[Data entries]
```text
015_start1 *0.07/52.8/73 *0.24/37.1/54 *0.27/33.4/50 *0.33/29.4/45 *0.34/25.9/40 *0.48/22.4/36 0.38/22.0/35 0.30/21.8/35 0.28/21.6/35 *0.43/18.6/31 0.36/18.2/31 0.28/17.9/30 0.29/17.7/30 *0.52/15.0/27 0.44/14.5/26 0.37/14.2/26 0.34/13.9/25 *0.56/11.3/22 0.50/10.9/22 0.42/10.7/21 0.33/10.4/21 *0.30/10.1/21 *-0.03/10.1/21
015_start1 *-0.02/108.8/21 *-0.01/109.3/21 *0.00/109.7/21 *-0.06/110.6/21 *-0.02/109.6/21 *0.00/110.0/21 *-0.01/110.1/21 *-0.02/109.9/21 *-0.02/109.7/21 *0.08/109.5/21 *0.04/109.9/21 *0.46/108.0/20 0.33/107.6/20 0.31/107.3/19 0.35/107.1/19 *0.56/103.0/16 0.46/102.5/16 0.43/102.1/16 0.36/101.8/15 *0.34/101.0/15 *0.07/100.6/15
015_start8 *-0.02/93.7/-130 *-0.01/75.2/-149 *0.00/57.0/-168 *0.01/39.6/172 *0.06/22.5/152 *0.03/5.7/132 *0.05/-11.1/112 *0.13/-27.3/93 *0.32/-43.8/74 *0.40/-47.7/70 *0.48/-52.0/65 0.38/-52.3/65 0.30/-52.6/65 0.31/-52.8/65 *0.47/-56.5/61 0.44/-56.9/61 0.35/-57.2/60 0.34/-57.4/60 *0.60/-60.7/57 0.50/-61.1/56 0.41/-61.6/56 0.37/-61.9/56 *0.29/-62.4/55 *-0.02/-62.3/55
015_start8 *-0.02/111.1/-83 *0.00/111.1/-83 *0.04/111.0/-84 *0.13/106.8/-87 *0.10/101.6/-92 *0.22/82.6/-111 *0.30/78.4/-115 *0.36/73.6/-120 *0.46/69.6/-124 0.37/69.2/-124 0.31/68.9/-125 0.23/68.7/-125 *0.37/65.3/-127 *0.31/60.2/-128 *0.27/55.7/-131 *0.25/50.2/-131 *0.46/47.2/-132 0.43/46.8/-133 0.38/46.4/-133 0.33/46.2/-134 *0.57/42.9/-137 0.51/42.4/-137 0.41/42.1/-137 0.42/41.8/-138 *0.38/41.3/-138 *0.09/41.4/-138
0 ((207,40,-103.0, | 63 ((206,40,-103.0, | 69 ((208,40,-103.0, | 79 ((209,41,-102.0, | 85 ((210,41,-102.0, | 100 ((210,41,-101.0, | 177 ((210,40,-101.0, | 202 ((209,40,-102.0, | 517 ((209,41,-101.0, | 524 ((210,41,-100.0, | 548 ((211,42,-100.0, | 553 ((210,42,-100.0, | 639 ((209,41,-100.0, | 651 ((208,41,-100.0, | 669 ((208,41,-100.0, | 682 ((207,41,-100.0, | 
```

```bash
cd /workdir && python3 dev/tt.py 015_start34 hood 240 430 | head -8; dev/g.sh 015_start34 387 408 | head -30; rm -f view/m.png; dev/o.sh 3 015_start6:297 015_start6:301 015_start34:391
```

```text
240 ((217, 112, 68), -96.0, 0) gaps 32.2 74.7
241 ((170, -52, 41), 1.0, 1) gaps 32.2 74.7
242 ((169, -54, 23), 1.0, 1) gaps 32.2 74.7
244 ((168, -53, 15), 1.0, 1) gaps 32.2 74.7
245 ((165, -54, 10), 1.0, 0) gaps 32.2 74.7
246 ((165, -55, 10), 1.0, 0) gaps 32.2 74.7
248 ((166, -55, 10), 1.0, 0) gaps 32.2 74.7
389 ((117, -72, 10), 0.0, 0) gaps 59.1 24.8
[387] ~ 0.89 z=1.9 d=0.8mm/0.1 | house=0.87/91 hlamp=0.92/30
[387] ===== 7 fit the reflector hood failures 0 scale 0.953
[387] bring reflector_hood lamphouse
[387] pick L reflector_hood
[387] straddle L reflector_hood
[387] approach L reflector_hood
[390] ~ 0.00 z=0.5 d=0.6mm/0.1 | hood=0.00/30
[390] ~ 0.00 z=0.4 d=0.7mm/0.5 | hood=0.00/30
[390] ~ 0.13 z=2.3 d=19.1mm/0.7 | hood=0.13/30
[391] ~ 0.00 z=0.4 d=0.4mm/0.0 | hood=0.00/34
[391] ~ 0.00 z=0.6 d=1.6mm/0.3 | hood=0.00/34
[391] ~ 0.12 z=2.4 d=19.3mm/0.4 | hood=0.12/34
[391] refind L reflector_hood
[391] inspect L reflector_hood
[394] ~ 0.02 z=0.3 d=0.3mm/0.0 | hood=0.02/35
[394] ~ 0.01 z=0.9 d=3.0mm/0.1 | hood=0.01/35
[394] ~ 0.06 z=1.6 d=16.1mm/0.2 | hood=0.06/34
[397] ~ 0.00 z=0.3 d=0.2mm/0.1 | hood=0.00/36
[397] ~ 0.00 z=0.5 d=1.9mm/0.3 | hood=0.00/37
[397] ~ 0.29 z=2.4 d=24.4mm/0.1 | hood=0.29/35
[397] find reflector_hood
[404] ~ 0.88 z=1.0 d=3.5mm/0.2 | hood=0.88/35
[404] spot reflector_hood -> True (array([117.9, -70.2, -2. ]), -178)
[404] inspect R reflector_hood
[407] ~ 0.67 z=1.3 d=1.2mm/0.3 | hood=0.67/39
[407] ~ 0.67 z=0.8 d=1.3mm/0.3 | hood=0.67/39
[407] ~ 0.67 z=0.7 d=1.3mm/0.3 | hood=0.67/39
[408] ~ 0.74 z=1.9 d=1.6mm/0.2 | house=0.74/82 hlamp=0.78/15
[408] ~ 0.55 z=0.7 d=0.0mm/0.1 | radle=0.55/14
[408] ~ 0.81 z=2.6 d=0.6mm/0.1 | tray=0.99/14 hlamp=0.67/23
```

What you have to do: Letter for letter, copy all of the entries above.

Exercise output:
```text
015_start1 *0.07/52.8/73 *0.24/37.1/54 *0.27/33.4/50 *0.33/29.4/45 *0.34/25.9/40 *0.48/22.4/36 0.38/22.0/35 0.30/21.8/35 0.28/21.6/35 *0.43/18.6/31 0.36/18.2/31 0.28/17.9/30 0.29/17.7/30 *0.52/15.0/27 0.44/14.5/26 0.37/14.2/26 0.34/13.9/25 *0.56/11.3/22 0.50/10.9/22 0.42/10.7/21 0.33/10.4/21 *0.30/10.1/21 *-0.03/10.1/21
015_start1 *-0.02/108.8/21 *-0.01/109.3/21 *0.00/109.7/21 *-0.06/110.6/21 *-0.02/109.6/21 *0.00/110.0/21 *-0.01/110.1/21 *-0.02/109.9/21 *-0.02/109.7/21 *0.08/109.5/21 *0.04/109.9/21 *0.46/108.0/20 0.33/107.6/20 0.31/107.3/19 0.35/107.1/19 *0.56/103.0/16 0.46/102.5/16 0.43/102.1/16 0.36/101.8/15 *0.34/101.0/15 *0.07/100.6/15
015_start8 *-0.02/93.7/-130 *-0.01/75.2/-149 *0.00/57.0/-168 *0.01/39.6/172 *0.06/22.5/152 *0.03/5.7/132 *0.05/-11.1/112 *0.13/-27.3/93 *0.32/-43.8/74 *0.40/-47.7/70 *0.48/-52.0/65 0.38/-52.3/65 0.30/-52.6/65 0.31/-52.8/65 *0.47/-56.5/61 0.44/-56.9/61 0.35/-57.2/60 0.34/-57.4/60 *0.60/-60.7/57 0.50/-61.1/56 0.41/-61.6/56 0.37/-61.9/56 *0.29/-62.4/55 *-0.02/-62.3/55
015_start8 *-0.02/111.1/-83 *0.00/111.1/-83 *0.04/111.0/-84 *0.13/106.8/-87 *0.10/101.6/-92 *0.22/82.6/-111 *0.30/78.4/-115 *0.36/73.6/-120 *0.46/69.6/-124 0.37/69.2/-124 0.31/68.9/-125 0.23/68.7/-125 *0.37/65.3/-127 *0.31/60.2/-128 *0.27/55.7/-131 *0.25/50.2/-131 *0.46/47.2/-132 0.43/46.8/-133 0.38/46.4/-133 0.33/46.2/-134 *0.57/42.9/-137 0.51/42.4/-137 0.41/42.1/-137 0.42/41.8/-138 *0.38/41.3/-138 *0.09/41.4/-138
0 ((207,40,-103.0, | 63 ((206,40,-103.0, | 69 ((208,40,-103.0, | 79 ((209,41,-102.0, | 85 ((210,41,-102.0, | 100 ((210,41,-101.0, | 177 ((210,40,-101.0, | 202 ((209,40,-102.0, | 517 ((209,41,-101.0, | 524 ((210,41,-100.0, | 548 ((211,42,-100.0, | 553 ((210,42,-100.0, | 639 ((209,41,-100.0, | 651 ((208,41,-100.0, | 669 ((208,41,-100.0, | 682 ((207,41,-100.0, | 
```

```bash
cd /workdir && python3 dev/tt.py 015_start34 hood 240 430 | head -8; dev/g.sh 015_start34 387 408 | head -30; rm -f view/m.png; dev/o.sh 3 015_start6:297 015_start6:301 015_start34:391
```

```text
240 ((217, 112, 68), -96.0, 0) gaps 32.2 74.7
241 ((170, -52, 41), 1.0, 1) gaps 32.2 74.7
242 ((169, -54, 23), 1.0, 1) gaps 32.2 74.7
244 ((168, -53, 15), 1.0, 1) gaps 32.2 74.7
245 ((165, -54, 10), 1.0, 0) gaps 32.2 74.7
246 ((165, -55, 10), 1.0, 0) gaps 32.2 74.7
248 ((166, -55, 10), 1.0, 0) gaps 32.2 74.7
389 ((117, -72, 10), 0.0, 0) gaps 59.1 24.8
[387] ~ 0.89 z=1.9 d=0.8mm/0.1 | house=0.87/91 hlamp=0.92/30
[387] ===== 7 fit the reflector hood failures 0 scale 0.953
[387] bring reflector_hood lamphouse
[387] pick L reflector_hood
[387] straddle L reflector_hood
[387] approach L reflector_hood
[390] ~ 0.00 z=0.5 d=0.6mm/0.1 | hood=0.00/30
[390] ~ 0.00 z=0.4 d=0.7mm/0.5 | hood=0.00/30
[390] ~ 0.13 z=2.3 d=19.1mm/0.7 | hood=0.13/30
[391] ~ 0.00 z=0.4 d=0.4mm/0.0 | hood=0.00/34
[391] ~ 0.00 z=0.6 d=1.6mm/0.3 | hood=0.00/34
[391] ~ 0.12 z=2.4 d=19.3mm/0.4 | hood=0.12/34
[391] refind L reflector_hood
[391] inspect L reflector_hood
[394] ~ 0.02 z=0.3 d=0.3mm/0.0 | hood=0.02/35
[394] ~ 0.01 z=0.9 d=3.0mm/0.1 | hood=0.01/35
[394] ~ 0.06 z=1.6 d=16.1mm/0.2 | hood=0.06/34
[397] ~ 0.00 z=0.3 d=0.2mm/0.1 | hood=0.00/36
[397] ~ 0.00 z=0.5 d=1.9mm/0.3 | hood=0.00/37
[397] ~ 0.29 z=2.4 d=24.4mm/0.1 | hood=0.29/35
[397] find reflector_hood
[404] ~ 0.88 z=1.0 d=3.5mm/0.2 | hood=0.88/35
[404] spot reflector_hood -> True (array([117.9, -70.2, -2. ]), -178)
[404] inspect R reflector_hood
[407] ~ 0.67 z=1.3 d=1.2mm/0.3 | hood=0.67/39
[407] ~ 0.67 z=0.8 d=1.3mm/0.3 | hood=0.67/39
[407] ~ 0.67 z=0.7 d=1.3mm/0.3 | hood=0.67/39
[408] ~ 0.74 z=1.9 d=1.6mm/0.2 | house=0.74/82 hlamp=0.78/15
[408] ~ 0.55 z=0.7 d=0.0mm/0.1 | radle=0.55/14
[408] ~ 0.81 z=2.6 d=0.6mm/0.1 | tray=0.99/14 hlamp=0.67/23
```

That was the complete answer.